This low sodium green bean casserole starts with a homemade cream of mushroom soup and gets topped with delicious crispy fried onions.
Happy “8 Days Before Thanksgiving”!!! Are you getting just as excited as I am???? Despite all of today’s challenges, we’re still gonna eat real good!!! Thanksgiving just couldn’t arrive fast enough this year!!! We’re having Cajun Turkey Wings, Momma’s Cornbread Dressing with Turkey Gravy, Southern Style Macaroni and Cheese, Auntee Gail’s Turnip Greens, Candied Yams, Rosemary & Garlic Dinner Rolls, Homemade Cranberry Sauce, Sweet Potato Pecan Pie and this yummy Green Bean Casserole. I could just CRY in ANTICIPATION!!!
Do you guys enjoy Green Bean Casserole? I never really had it growing up but I certainly love it now!! But not the classic one with the canned cream of mushroom soup. I enjoy it most when the green beans are fresh, when the mushroom soup is made from scratch and when it’s straight from the oven to the table. YES!!! I love that when you use fresh ingredients, you can control the sodium and enjoy a delicious Low Sodium Green Bean Casserole that’s a little healthier for everyone.
HOW TO MAKE GREEN BEAN CASSEROLE
This Low Sodium Green Bean Casserole definitely wins by a landslide when you compare it to the classic version with canned beans and canned soup. Aside from the canned fried onions, this low sodium green bean casserole is totally made from scratch (LOVE). I have tried making this recipe with home crispy fried onions but they never come out quite as crispy as the store bought fried onions. That crunch is pretty impressive!!
It comes together so quickly and can be made a day ahead for the most part. When you’re ready to serve, just top it with the onions and pop it in the oven for 20 minutes. It’s just that simple!!
I hope this tasty dish makes it to your table next week. You certainly won’t be disappointed!! I’ll actually be back again next week to share another yummy recipe for Thanksgiving Punch that I’m sure you’ll enjoy as well during the holiday weekend!

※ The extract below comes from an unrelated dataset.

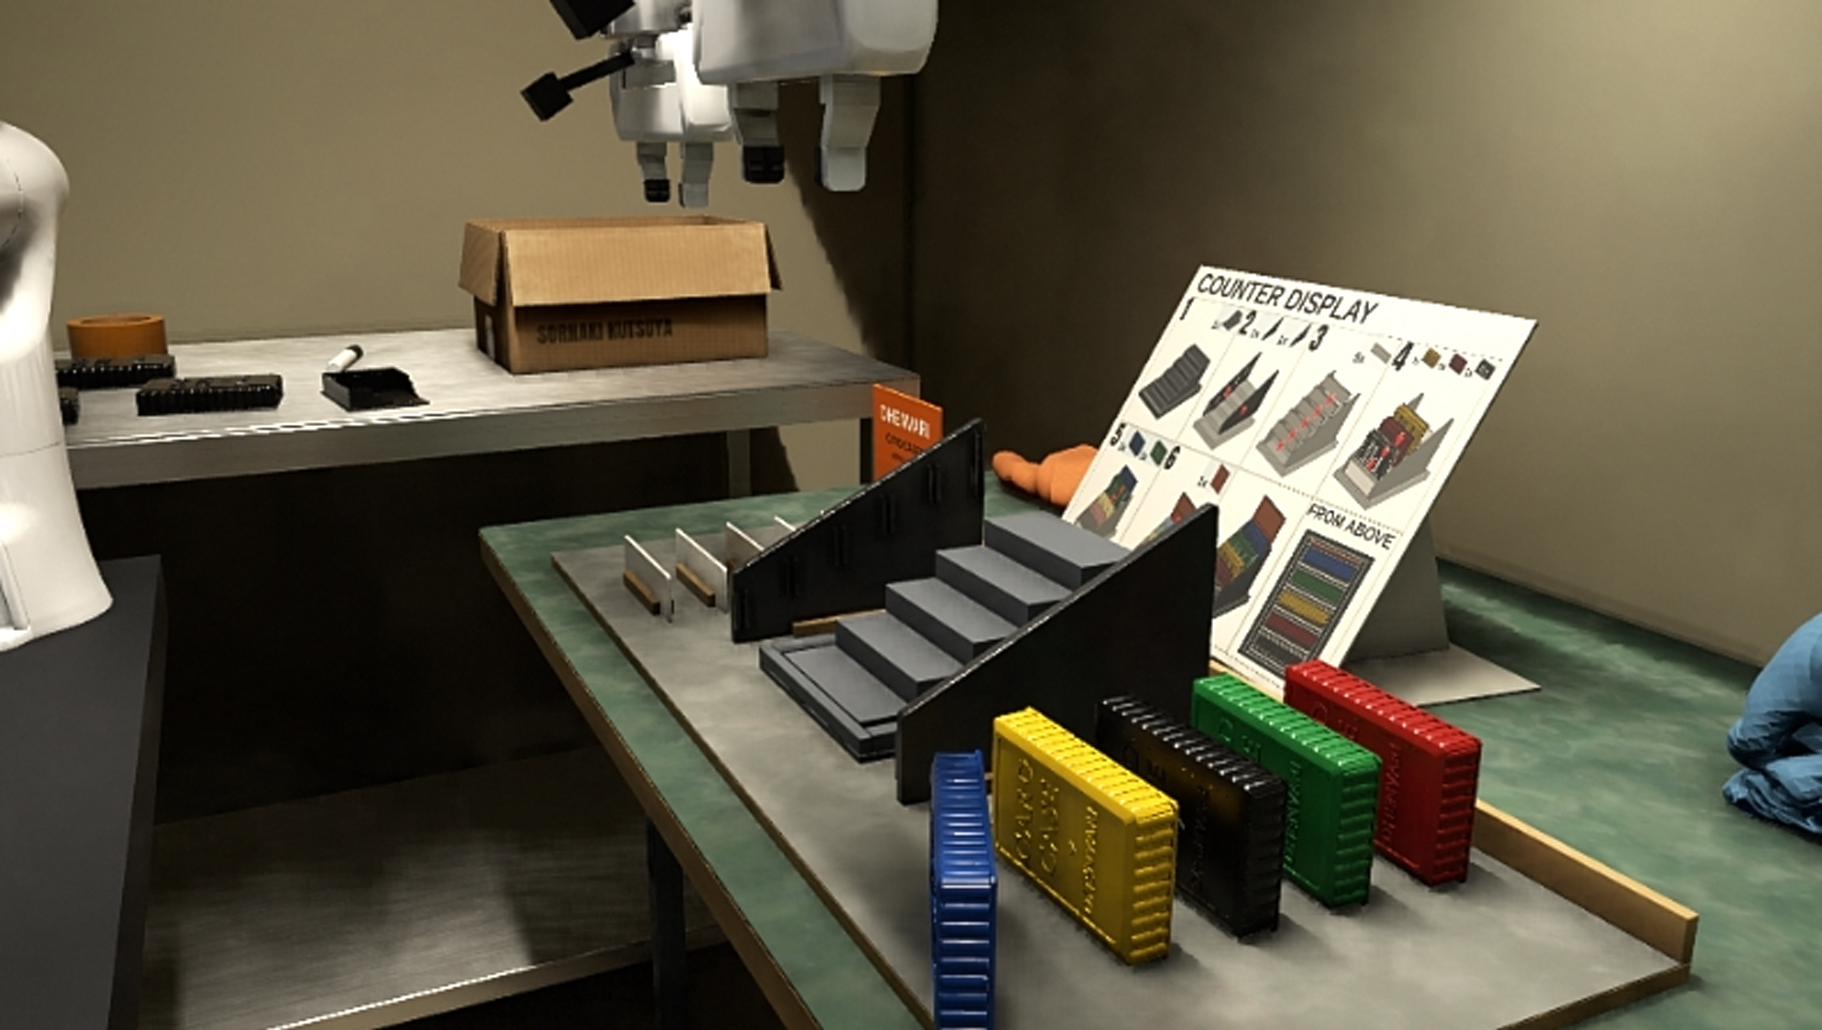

Say Grace and enjoy!!
Low Sodium Green Bean Casserole
- 2 T kosher salt
- 1 and 1/3 pound fresh green beans ends trimmed and snapped in half
- 2 T butter
- 12 ounces mixed bella, shitake, oyster mushrooms sliced
- 1/2 tsp black pepper
- 1/2 tsp cajun seasoning
- 1 tsp kosher
- 2 garlic cloves minced
- 1/4 tsp ground nutmeg
- 2 T flour
- 1 c chicken broth
- 1 c half-and-half
- 1 1/2 c crispy fried onions divided
- Bring a large pot of water (about 2 quarts) to a boil with 2 T. kosher salt (large flake). Add the beans and boil for 5 minutes. Drain in a colander and place beans in a large bowl of ice water. Drain and set aside.
- Melt the butter in a cast iron skillet over medium-high heat. Add the mushrooms, 1 teaspoon salt and pepper and cook the mushrooms for about 5 minutes. Add the garlic, nutmeg, cajun seasoning and continue to cook for another couple minutes.
- Add the flour and stir to combine. Cook for about a minute. Add the broth and simmer for a minute. Decrease the heat to medium-low and add the half-and-half. Cook until the mixture thickens and coats the back of a spoon.
- Remove from the heat and stir in 1/2 cup of the onions and the green beans. Top with the remaining cup of onions. Place in a 400 degree oven and bake for about 20 minutes. Say Grace and enjoy immediately!